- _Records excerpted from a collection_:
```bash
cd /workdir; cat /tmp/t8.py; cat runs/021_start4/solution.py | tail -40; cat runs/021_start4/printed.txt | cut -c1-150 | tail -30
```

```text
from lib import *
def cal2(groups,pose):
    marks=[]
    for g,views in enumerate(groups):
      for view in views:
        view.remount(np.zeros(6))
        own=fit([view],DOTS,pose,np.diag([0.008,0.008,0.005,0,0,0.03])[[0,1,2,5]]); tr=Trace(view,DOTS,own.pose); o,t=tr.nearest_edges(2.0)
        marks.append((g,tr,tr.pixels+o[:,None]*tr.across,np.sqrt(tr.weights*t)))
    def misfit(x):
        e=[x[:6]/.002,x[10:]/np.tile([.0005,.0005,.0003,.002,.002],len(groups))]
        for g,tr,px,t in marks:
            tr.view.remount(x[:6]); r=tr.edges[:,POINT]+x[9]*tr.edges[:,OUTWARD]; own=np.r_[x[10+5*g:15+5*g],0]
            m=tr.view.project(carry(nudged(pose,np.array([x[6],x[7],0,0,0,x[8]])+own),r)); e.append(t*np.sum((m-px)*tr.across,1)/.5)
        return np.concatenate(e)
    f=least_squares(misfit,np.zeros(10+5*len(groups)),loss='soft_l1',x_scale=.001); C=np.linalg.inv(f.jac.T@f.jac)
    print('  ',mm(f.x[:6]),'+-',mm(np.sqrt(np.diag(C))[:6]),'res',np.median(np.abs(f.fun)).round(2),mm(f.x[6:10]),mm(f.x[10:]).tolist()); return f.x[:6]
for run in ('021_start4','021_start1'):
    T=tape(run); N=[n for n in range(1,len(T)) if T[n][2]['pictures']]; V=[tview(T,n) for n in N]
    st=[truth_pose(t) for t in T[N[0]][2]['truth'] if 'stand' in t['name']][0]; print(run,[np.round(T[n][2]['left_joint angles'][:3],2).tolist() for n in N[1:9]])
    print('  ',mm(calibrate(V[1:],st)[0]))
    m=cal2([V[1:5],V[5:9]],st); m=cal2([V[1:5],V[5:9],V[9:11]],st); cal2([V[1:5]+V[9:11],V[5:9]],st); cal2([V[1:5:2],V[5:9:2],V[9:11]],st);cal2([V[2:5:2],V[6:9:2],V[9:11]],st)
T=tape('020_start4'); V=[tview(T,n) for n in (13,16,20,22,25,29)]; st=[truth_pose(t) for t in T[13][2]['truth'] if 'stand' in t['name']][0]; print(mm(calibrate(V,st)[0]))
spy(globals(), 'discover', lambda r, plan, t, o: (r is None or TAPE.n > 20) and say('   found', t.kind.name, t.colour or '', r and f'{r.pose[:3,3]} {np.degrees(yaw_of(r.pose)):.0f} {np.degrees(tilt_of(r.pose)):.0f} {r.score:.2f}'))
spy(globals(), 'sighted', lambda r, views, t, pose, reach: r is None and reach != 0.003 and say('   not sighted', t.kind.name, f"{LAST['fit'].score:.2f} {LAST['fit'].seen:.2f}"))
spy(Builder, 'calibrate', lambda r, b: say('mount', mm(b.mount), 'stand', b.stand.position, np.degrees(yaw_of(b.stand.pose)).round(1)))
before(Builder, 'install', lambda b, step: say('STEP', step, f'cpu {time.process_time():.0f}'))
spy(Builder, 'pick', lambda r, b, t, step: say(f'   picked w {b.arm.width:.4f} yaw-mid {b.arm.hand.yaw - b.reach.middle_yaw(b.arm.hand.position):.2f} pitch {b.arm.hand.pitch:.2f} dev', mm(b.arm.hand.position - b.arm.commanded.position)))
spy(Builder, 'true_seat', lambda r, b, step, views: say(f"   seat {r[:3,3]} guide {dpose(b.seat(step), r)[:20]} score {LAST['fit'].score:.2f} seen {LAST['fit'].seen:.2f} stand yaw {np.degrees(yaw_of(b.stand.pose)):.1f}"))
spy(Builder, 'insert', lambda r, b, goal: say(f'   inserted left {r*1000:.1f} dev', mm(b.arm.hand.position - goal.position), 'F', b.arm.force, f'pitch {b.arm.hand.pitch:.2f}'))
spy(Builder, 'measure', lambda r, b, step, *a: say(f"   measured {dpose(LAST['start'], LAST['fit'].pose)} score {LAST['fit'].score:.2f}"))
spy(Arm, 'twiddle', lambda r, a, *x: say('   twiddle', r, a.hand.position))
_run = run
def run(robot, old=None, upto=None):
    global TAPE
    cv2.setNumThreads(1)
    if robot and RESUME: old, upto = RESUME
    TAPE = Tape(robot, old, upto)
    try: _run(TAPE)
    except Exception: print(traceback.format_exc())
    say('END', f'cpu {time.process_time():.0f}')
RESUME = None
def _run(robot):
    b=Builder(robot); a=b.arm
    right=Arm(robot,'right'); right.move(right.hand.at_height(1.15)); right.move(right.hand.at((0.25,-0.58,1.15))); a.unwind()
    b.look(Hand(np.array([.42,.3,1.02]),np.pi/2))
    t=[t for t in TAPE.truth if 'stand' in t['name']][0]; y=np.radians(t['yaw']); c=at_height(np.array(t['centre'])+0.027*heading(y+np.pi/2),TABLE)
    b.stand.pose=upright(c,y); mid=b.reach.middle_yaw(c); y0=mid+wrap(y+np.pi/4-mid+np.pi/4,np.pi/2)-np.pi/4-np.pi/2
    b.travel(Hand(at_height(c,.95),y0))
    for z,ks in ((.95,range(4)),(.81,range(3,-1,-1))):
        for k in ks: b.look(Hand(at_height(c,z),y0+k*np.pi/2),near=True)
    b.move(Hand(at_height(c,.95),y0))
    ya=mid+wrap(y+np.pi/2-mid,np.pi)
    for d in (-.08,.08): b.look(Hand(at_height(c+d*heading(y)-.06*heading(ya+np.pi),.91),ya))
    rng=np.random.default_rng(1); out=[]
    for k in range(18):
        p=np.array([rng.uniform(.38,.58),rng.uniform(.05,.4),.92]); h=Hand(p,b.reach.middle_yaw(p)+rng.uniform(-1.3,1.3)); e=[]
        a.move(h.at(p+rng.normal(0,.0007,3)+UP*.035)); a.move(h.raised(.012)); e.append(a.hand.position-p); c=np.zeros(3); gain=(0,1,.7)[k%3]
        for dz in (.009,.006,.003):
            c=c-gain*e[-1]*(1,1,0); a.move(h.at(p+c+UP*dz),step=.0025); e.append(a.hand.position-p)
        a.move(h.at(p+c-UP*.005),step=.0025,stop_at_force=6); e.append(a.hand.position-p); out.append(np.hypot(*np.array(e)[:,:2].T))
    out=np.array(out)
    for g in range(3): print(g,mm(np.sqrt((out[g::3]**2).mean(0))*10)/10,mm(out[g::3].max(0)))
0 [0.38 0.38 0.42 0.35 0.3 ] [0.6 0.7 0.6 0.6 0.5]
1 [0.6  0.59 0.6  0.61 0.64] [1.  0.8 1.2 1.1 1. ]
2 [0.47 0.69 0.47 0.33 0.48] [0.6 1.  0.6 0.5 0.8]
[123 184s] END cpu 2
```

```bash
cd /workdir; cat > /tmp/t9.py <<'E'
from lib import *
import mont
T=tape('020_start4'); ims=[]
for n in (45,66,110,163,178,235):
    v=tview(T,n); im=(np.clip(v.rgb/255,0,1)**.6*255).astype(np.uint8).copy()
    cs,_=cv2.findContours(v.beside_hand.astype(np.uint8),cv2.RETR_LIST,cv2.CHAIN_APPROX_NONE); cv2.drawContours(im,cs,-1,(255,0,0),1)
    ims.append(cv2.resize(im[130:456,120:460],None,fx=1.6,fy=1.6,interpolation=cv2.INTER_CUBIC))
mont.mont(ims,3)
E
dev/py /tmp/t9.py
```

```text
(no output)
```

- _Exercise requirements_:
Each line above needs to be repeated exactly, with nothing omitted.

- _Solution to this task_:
```bash
cd /workdir; cat /tmp/t8.py; cat runs/021_start4/solution.py | tail -40; cat runs/021_start4/printed.txt | cut -c1-150 | tail -30
```

```text
from lib import *
def cal2(groups,pose):
    marks=[]
    for g,views in enumerate(groups):
      for view in views:
        view.remount(np.zeros(6))
        own=fit([view],DOTS,pose,np.diag([0.008,0.008,0.005,0,0,0.03])[[0,1,2,5]]); tr=Trace(view,DOTS,own.pose); o,t=tr.nearest_edges(2.0)
        marks.append((g,tr,tr.pixels+o[:,None]*tr.across,np.sqrt(tr.weights*t)))
    def misfit(x):
        e=[x[:6]/.002,x[10:]/np.tile([.0005,.0005,.0003,.002,.002],len(groups))]
        for g,tr,px,t in marks:
            tr.view.remount(x[:6]); r=tr.edges[:,POINT]+x[9]*tr.edges[:,OUTWARD]; own=np.r_[x[10+5*g:15+5*g],0]
            m=tr.view.project(carry(nudged(pose,np.array([x[6],x[7],0,0,0,x[8]])+own),r)); e.append(t*np.sum((m-px)*tr.across,1)/.5)
        return np.concatenate(e)
    f=least_squares(misfit,np.zeros(10+5*len(groups)),loss='soft_l1',x_scale=.001); C=np.linalg.inv(f.jac.T@f.jac)
    print('  ',mm(f.x[:6]),'+-',mm(np.sqrt(np.diag(C))[:6]),'res',np.median(np.abs(f.fun)).round(2),mm(f.x[6:10]),mm(f.x[10:]).tolist()); return f.x[:6]
for run in ('021_start4','021_start1'):
    T=tape(run); N=[n for n in range(1,len(T)) if T[n][2]['pictures']]; V=[tview(T,n) for n in N]
    st=[truth_pose(t) for t in T[N[0]][2]['truth'] if 'stand' in t['name']][0]; print(run,[np.round(T[n][2]['left_joint angles'][:3],2).tolist() for n in N[1:9]])
    print('  ',mm(calibrate(V[1:],st)[0]))
    m=cal2([V[1:5],V[5:9]],st); m=cal2([V[1:5],V[5:9],V[9:11]],st); cal2([V[1:5]+V[9:11],V[5:9]],st); cal2([V[1:5:2],V[5:9:2],V[9:11]],st);cal2([V[2:5:2],V[6:9:2],V[9:11]],st)
T=tape('020_start4'); V=[tview(T,n) for n in (13,16,20,22,25,29)]; st=[truth_pose(t) for t in T[13][2]['truth'] if 'stand' in t['name']][0]; print(mm(calibrate(V,st)[0]))
spy(globals(), 'discover', lambda r, plan, t, o: (r is None or TAPE.n > 20) and say('   found', t.kind.name, t.colour or '', r and f'{r.pose[:3,3]} {np.degrees(yaw_of(r.pose)):.0f} {np.degrees(tilt_of(r.pose)):.0f} {r.score:.2f}'))
spy(globals(), 'sighted', lambda r, views, t, pose, reach: r is None and reach != 0.003 and say('   not sighted', t.kind.name, f"{LAST['fit'].score:.2f} {LAST['fit'].seen:.2f}"))
spy(Builder, 'calibrate', lambda r, b: say('mount', mm(b.mount), 'stand', b.stand.position, np.degrees(yaw_of(b.stand.pose)).round(1)))
before(Builder, 'install', lambda b, step: say('STEP', step, f'cpu {time.process_time():.0f}'))
spy(Builder, 'pick', lambda r, b, t, step: say(f'   picked w {b.arm.width:.4f} yaw-mid {b.arm.hand.yaw - b.reach.middle_yaw(b.arm.hand.position):.2f} pitch {b.arm.hand.pitch:.2f} dev', mm(b.arm.hand.position - b.arm.commanded.position)))
spy(Builder, 'true_seat', lambda r, b, step, views: say(f"   seat {r[:3,3]} guide {dpose(b.seat(step), r)[:20]} score {LAST['fit'].score:.2f} seen {LAST['fit'].seen:.2f} stand yaw {np.degrees(yaw_of(b.stand.pose)):.1f}"))
spy(Builder, 'insert', lambda r, b, goal: say(f'   inserted left {r*1000:.1f} dev', mm(b.arm.hand.position - goal.position), 'F', b.arm.force, f'pitch {b.arm.hand.pitch:.2f}'))
spy(Builder, 'measure', lambda r, b, step, *a: say(f"   measured {dpose(LAST['start'], LAST['fit'].pose)} score {LAST['fit'].score:.2f}"))
spy(Arm, 'twiddle', lambda r, a, *x: say('   twiddle', r, a.hand.position))
_run = run
def run(robot, old=None, upto=None):
    global TAPE
    cv2.setNumThreads(1)
    if robot and RESUME: old, upto = RESUME
    TAPE = Tape(robot, old, upto)
    try: _run(TAPE)
    except Exception: print(traceback.format_exc())
    say('END', f'cpu {time.process_time():.0f}')
RESUME = None
def _run(robot):
    b=Builder(robot); a=b.arm
    right=Arm(robot,'right'); right.move(right.hand.at_height(1.15)); right.move(right.hand.at((0.25,-0.58,1.15))); a.unwind()
    b.look(Hand(np.array([.42,.3,1.02]),np.pi/2))
    t=[t for t in TAPE.truth if 'stand' in t['name']][0]; y=np.radians(t['yaw']); c=at_height(np.array(t['centre'])+0.027*heading(y+np.pi/2),TABLE)
    b.stand.pose=upright(c,y); mid=b.reach.middle_yaw(c); y0=mid+wrap(y+np.pi/4-mid+np.pi/4,np.pi/2)-np.pi/4-np.pi/2
    b.travel(Hand(at_height(c,.95),y0))
    for z,ks in ((.95,range(4)),(.81,range(3,-1,-1))):
        for k in ks: b.look(Hand(at_height(c,z),y0+k*np.pi/2),near=True)
    b.move(Hand(at_height(c,.95),y0))
    ya=mid+wrap(y+np.pi/2-mid,np.pi)
    for d in (-.08,.08): b.look(Hand(at_height(c+d*heading(y)-.06*heading(ya+np.pi),.91),ya))
    rng=np.random.default_rng(1); out=[]
    for k in range(18):
        p=np.array([rng.uniform(.38,.58),rng.uniform(.05,.4),.92]); h=Hand(p,b.reach.middle_yaw(p)+rng.uniform(-1.3,1.3)); e=[]
        a.move(h.at(p+rng.normal(0,.0007,3)+UP*.035)); a.move(h.raised(.012)); e.append(a.hand.position-p); c=np.zeros(3); gain=(0,1,.7)[k%3]
        for dz in (.009,.006,.003):
            c=c-gain*e[-1]*(1,1,0); a.move(h.at(p+c+UP*dz),step=.0025); e.append(a.hand.position-p)
        a.move(h.at(p+c-UP*.005),step=.0025,stop_at_force=6); e.append(a.hand.position-p); out.append(np.hypot(*np.array(e)[:,:2].T))
    out=np.array(out)
    for g in range(3): print(g,mm(np.sqrt((out[g::3]**2).mean(0))*10)/10,mm(out[g::3].max(0)))
0 [0.38 0.38 0.42 0.35 0.3 ] [0.6 0.7 0.6 0.6 0.5]
1 [0.6  0.59 0.6  0.61 0.64] [1.  0.8 1.2 1.1 1. ]
2 [0.47 0.69 0.47 0.33 0.48] [0.6 1.  0.6 0.5 0.8]
[123 184s] END cpu 2
```

```bash
cd /workdir; cat > /tmp/t9.py <<'E'
from lib import *
import mont
T=tape('020_start4'); ims=[]
for n in (45,66,110,163,178,235):
    v=tview(T,n); im=(np.clip(v.rgb/255,0,1)**.6*255).astype(np.uint8).copy()
    cs,_=cv2.findContours(v.beside_hand.astype(np.uint8),cv2.RETR_LIST,cv2.CHAIN_APPROX_NONE); cv2.drawContours(im,cs,-1,(255,0,0),1)
    ims.append(cv2.resize(im[130:456,120:460],None,fx=1.6,fy=1.6,interpolation=cv2.INTER_CUBIC))
mont.mont(ims,3)
E
dev/py /tmp/t9.py
```

```text
(no output)
```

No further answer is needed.